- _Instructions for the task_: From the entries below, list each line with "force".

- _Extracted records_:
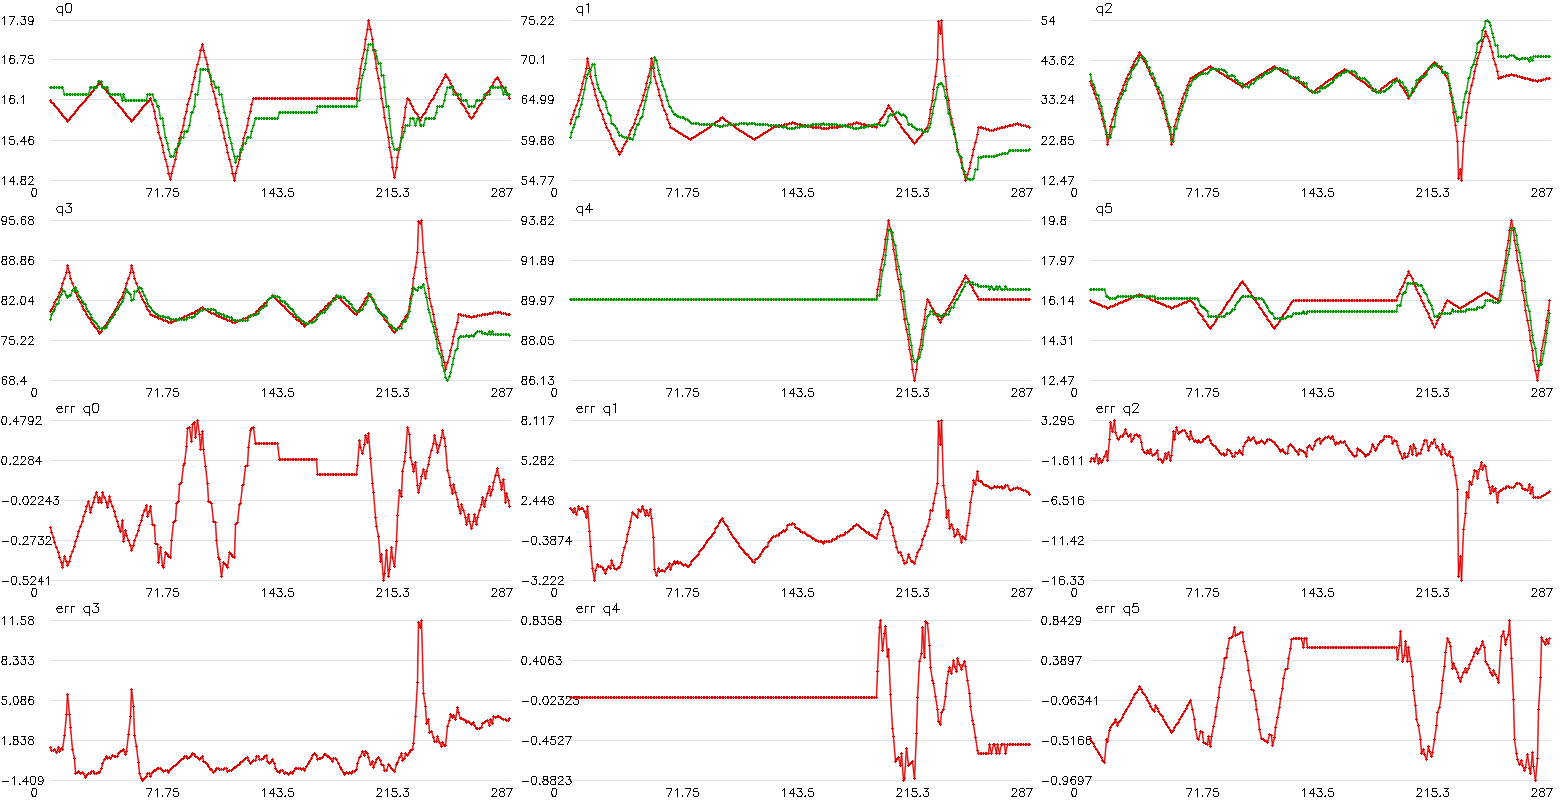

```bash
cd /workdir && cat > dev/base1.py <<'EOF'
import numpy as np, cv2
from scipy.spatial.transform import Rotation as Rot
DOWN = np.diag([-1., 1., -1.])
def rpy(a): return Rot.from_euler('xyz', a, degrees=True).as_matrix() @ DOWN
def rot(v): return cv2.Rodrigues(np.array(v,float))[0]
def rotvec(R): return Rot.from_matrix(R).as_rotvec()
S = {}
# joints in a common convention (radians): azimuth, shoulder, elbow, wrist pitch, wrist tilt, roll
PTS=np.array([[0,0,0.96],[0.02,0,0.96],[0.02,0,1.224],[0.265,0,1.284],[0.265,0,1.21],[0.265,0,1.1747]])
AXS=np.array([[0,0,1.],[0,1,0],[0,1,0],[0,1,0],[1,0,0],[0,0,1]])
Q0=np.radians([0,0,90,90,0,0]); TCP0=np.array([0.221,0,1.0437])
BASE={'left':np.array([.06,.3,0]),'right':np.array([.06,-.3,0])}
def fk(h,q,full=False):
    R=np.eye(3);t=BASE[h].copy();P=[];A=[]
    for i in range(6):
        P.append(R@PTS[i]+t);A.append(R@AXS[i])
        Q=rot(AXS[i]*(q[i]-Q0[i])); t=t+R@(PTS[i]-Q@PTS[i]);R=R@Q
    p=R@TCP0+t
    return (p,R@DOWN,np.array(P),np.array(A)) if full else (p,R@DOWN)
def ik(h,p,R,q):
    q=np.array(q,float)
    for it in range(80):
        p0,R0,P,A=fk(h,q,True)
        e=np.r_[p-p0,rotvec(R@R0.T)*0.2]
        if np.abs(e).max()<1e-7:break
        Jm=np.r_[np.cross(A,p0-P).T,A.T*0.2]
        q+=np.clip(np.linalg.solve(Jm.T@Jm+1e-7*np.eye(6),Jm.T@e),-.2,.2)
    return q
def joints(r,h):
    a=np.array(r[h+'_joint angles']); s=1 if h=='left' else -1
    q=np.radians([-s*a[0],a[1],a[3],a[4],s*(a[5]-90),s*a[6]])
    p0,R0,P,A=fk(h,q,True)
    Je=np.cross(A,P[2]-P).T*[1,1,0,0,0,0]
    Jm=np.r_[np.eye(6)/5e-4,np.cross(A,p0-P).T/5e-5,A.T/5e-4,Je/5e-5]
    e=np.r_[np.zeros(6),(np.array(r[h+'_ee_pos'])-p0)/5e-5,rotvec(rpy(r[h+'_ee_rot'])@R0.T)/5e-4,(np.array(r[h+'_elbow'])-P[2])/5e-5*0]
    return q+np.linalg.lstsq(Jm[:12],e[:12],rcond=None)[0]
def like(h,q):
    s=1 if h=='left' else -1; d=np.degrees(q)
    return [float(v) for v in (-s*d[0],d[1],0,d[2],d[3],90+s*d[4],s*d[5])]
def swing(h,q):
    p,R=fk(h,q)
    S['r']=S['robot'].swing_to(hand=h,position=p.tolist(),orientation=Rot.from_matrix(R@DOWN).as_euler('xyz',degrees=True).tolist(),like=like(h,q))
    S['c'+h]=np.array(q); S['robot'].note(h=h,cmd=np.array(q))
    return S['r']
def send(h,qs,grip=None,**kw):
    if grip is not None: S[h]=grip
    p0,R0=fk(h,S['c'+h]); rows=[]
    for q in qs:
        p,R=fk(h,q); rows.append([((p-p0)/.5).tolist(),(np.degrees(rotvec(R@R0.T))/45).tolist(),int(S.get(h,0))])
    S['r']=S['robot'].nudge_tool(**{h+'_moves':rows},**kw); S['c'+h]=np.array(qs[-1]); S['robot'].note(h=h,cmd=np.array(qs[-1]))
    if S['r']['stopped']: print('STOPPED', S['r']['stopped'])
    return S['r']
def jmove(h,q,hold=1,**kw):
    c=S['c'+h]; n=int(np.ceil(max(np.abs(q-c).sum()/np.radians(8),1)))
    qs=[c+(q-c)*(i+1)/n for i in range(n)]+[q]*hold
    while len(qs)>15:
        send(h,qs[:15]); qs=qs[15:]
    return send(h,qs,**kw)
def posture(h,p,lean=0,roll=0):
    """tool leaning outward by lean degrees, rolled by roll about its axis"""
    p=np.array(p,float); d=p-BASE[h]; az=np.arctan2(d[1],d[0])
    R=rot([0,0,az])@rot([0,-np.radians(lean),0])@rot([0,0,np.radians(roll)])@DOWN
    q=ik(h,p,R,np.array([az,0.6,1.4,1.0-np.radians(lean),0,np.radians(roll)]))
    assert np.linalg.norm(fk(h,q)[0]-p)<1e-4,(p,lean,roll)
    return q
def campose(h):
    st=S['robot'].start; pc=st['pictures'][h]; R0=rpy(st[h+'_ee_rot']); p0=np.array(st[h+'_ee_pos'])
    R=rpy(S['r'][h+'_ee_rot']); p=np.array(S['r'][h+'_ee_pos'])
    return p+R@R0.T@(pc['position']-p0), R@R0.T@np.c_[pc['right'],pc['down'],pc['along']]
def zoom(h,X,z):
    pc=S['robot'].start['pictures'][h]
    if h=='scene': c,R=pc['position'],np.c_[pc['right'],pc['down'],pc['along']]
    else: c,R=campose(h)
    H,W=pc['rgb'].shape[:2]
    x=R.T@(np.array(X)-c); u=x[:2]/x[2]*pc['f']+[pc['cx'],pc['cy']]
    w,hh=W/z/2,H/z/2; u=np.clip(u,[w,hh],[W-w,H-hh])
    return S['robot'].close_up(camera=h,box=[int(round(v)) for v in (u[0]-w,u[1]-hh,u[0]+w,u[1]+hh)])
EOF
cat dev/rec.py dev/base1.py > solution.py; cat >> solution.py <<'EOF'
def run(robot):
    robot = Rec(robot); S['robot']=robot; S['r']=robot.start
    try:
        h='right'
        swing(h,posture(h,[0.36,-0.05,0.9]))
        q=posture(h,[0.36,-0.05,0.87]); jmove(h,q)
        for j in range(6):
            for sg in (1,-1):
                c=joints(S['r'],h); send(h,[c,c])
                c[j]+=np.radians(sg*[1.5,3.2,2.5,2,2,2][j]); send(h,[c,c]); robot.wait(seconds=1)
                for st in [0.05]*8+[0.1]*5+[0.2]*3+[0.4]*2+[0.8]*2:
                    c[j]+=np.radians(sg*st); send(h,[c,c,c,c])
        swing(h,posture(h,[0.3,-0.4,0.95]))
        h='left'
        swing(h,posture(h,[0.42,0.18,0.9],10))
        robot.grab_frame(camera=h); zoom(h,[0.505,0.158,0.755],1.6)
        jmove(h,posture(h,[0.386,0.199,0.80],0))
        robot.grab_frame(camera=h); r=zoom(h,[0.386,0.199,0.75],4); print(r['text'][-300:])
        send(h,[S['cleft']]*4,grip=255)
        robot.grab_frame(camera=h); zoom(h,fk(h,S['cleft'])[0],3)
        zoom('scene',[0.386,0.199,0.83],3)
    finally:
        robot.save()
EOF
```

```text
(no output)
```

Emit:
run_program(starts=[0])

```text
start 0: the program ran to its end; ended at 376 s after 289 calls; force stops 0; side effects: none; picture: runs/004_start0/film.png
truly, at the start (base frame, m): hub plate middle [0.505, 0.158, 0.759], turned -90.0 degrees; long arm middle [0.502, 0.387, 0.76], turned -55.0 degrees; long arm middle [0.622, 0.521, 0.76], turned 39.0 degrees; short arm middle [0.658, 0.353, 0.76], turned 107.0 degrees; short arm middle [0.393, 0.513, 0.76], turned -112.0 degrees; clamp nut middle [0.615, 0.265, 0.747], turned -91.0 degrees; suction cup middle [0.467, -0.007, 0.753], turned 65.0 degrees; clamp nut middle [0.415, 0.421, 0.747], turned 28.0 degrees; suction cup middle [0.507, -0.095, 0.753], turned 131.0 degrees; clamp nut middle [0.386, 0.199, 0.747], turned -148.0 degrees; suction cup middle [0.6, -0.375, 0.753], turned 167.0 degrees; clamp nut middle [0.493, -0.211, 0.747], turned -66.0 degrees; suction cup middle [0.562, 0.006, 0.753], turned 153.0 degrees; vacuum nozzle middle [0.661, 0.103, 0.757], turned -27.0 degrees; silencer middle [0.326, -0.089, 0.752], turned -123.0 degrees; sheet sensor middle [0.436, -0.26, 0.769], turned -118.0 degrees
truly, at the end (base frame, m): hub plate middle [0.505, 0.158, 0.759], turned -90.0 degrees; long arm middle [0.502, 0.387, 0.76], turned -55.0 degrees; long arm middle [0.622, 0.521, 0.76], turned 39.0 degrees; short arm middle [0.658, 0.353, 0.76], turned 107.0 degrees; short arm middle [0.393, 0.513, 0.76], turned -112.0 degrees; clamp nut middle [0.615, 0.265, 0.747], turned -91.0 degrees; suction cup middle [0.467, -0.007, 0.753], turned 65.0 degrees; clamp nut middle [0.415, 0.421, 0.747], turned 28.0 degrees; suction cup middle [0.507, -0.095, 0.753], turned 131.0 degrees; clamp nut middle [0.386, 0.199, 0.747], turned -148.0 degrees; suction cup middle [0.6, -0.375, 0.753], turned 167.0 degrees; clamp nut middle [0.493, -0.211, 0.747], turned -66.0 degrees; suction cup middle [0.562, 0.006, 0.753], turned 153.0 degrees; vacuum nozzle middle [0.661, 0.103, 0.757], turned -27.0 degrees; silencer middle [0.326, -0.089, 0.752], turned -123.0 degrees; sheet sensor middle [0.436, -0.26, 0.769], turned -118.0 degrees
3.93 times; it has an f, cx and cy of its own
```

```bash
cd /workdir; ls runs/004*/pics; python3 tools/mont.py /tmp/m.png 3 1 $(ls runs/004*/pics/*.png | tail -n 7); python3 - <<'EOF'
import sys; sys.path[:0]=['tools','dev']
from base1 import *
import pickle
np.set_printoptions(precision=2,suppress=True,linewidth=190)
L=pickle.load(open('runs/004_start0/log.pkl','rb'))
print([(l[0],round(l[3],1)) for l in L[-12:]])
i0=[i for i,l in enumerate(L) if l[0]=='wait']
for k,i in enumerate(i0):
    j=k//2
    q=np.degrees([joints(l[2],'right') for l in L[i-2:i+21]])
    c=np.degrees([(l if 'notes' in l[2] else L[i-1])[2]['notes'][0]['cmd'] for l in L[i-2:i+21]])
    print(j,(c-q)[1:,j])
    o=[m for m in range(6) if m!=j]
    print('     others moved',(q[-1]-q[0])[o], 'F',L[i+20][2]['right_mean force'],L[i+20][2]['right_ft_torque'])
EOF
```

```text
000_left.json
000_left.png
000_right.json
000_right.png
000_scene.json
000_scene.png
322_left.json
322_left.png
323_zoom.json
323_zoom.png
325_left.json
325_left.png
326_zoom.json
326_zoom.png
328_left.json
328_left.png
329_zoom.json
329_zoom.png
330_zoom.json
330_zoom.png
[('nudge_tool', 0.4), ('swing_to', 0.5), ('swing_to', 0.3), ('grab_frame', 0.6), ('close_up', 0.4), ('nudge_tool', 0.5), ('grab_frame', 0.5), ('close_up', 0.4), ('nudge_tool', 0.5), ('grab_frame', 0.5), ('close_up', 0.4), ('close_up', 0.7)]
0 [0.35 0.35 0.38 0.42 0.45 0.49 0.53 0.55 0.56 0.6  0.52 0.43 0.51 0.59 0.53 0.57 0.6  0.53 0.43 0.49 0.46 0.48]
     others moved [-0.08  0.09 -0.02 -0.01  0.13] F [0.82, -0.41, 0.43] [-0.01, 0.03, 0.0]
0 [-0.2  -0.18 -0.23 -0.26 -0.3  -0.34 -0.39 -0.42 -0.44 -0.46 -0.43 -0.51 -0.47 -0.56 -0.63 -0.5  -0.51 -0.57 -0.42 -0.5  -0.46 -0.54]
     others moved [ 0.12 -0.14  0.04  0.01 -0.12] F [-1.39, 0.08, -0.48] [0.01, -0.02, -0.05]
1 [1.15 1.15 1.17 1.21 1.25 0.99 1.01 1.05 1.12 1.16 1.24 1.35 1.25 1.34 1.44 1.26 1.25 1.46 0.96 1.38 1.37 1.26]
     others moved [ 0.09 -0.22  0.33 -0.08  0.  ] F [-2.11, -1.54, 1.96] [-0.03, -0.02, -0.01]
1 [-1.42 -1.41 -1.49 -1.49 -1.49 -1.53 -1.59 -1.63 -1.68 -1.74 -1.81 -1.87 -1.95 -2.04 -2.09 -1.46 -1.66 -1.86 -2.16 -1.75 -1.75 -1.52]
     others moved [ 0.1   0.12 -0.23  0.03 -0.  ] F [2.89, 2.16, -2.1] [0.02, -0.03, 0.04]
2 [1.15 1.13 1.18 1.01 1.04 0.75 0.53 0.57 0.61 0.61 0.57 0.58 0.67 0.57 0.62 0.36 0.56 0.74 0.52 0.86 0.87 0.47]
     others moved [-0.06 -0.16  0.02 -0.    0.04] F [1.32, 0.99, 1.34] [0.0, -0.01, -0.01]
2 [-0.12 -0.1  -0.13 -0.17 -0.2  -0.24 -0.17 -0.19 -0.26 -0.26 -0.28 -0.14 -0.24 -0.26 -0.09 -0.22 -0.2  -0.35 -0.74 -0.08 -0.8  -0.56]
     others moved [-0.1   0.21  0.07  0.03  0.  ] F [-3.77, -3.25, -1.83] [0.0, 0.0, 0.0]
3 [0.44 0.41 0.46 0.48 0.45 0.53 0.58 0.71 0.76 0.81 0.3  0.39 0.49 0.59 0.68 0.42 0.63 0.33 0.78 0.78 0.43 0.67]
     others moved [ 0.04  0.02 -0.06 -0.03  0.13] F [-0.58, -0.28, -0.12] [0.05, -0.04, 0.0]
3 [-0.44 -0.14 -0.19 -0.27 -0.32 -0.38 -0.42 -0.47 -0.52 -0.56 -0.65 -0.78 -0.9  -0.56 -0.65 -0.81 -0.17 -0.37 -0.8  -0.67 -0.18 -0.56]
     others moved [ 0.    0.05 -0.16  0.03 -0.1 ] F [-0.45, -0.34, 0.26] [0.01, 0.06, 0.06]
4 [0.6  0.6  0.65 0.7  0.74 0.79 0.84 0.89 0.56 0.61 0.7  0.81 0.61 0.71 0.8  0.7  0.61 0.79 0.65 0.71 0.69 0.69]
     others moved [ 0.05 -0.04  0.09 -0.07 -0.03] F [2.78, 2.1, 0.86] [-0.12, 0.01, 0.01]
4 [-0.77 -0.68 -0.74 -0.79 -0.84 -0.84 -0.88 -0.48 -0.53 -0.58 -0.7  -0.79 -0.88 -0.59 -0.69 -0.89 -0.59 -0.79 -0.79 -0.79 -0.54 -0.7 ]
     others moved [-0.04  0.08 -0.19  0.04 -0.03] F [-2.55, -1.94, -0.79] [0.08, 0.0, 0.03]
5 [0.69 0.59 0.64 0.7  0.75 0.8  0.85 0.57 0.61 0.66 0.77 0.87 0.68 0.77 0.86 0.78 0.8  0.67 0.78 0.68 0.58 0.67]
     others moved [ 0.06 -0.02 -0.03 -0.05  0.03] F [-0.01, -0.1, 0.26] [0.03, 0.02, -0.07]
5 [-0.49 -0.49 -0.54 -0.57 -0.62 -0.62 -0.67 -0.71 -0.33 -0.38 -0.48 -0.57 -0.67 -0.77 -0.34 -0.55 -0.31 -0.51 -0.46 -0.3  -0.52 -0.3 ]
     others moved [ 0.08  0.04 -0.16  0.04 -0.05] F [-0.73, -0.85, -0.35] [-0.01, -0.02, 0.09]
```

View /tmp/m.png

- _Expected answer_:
start 0: the program ran to its end; ended at 376 s after 289 calls; force stops 0; side effects: none; picture: runs/004_start0/film.png
    print('     others moved',(q[-1]-q[0])[o], 'F',L[i+20][2]['right_mean force'],L[i+20][2]['right_ft_torque'])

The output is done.